Dua hari sebelum Lebaran (versi resmi pemerintah), saya dan kawan-kawan satu band dulu (hell yeah, it’s the Rule of Destruction crew!) berkumpul di rumah Babam di KPAD. Di bulan puasa ini, kami memang belum sempat bertemu (saya sendiri bahkan sudah hampir dua tahun tidak bertemu, sibuk sih, hehe..), dan akhirnya kami sepakat untuk bertemu sebelum Lebaran.
Saya kira tadinya kami akan berbuka di luar (sambil nongkrong di suatu tempat). Tapi akhirnya ya kami buka di rumah Babam (Babamnya sendiri malah gak puasa, baru bangun dari sakit). Saya dating duluan, karena datang dari tempat yang paling dekat (Geger Kalong), lalu Arief (yang belakangan, saya baru tahu dia jadi pemain drum Cherry Bombshell (did I spelled it correctly?)), menyusul kemudian Aang (debt collector yang semakin gemuk), lalu Juned (dia datang waktu kami hampir selesai makan karena harus nge-drop pacarnya untuk buka bareng teman-temannya). Setelah agak lama, Abdul (my old friend from junior high) datang bersama istri dan anaknya yang sudah berumur sebelas bulan (si gelo ieu teu bebeja geus kawin!).

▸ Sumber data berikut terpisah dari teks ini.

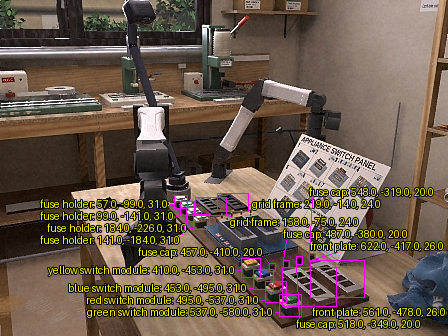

Ah, rasanya kangen ngobrol bareng mereka. Jadi ingat masa-masa waktu kami sering nongkrong sampai larut malam di TB (Teluk Buyung) saat baru jadi mahasiswa tingkat awal. Dan di antara kami, sepertinya Cuma Babam dan Arief yang masih cukup intens berada di lingkaran per-musik-an bawah tanah. Babam masih sering melakukan “kontak” dengan dunia musik karena dia turut mengelola acara musik “ziggy wiggy” di STV, dan Arief, jelas, masih suka manggung bareng CherBomb. Anjis, poho! Tadi peuting kuduna nonton TransTV, aya si Arief jeung Tataloe! Ah.. poho euy… Ya, kumaha deui atuh..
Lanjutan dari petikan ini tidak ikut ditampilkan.